The cool professionalism of the goat actors demonstrates how adaptable this species can be with appropriate training and good welfare. Many interesting new uses of goats are coming to light in our modern age. So apart from farming, why do people raise goats? Other than food, what are goats good for? It seems they excel in many therapeutic, rural, and leisure occupations. Examples include goat yoga, land management, agritourism ideas, pack goats, pulling carts or carriages, and grazing goats on a restaurant roof. These new uses give opportunities for goats to find their place in our society outside of farming.

Goats are Adaptable to Unusual Roles

Goats’ social nature lends itself to working with humans in therapeutic and entertainment scenarios. They have adapted to working at close quarters with humans over thousands of years, often very intimately, within the domain of dairy production. But the benefits of owning a goat encompass more than just the goat milk benefits. Are goats good pets? Most people who have worked with goats can attest to how enjoyable and therapeutic the experience can be.

Despite goats’ friendly nature, they remain a vigilant and nervous species, due to their even longer natural history of avoiding predators. Therefore they need careful acclimatization to new circumstances and unfamiliar people.
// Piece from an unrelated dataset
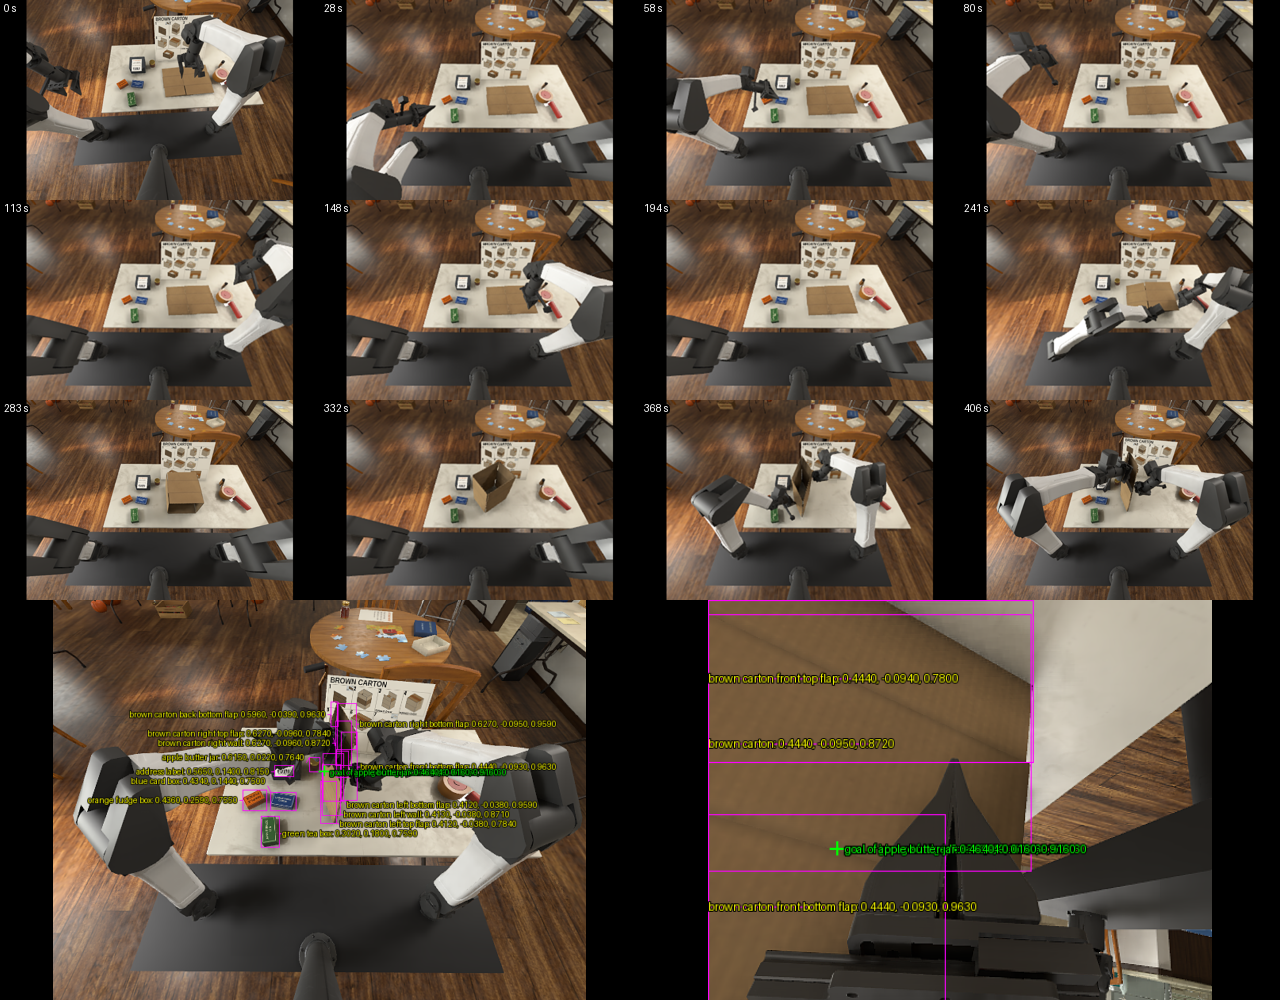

In most cases, goat training must start when they are very young to enable them to deal with crowds of strangers, unusual places, and changing environments. Whatever role goats may perform, they will need expert training and goat-friendly facilities. When their behavioral and physical needs are met, these animals can lead happy and fulfilling lives while providing valuable services and novel business initiatives for people worldwide.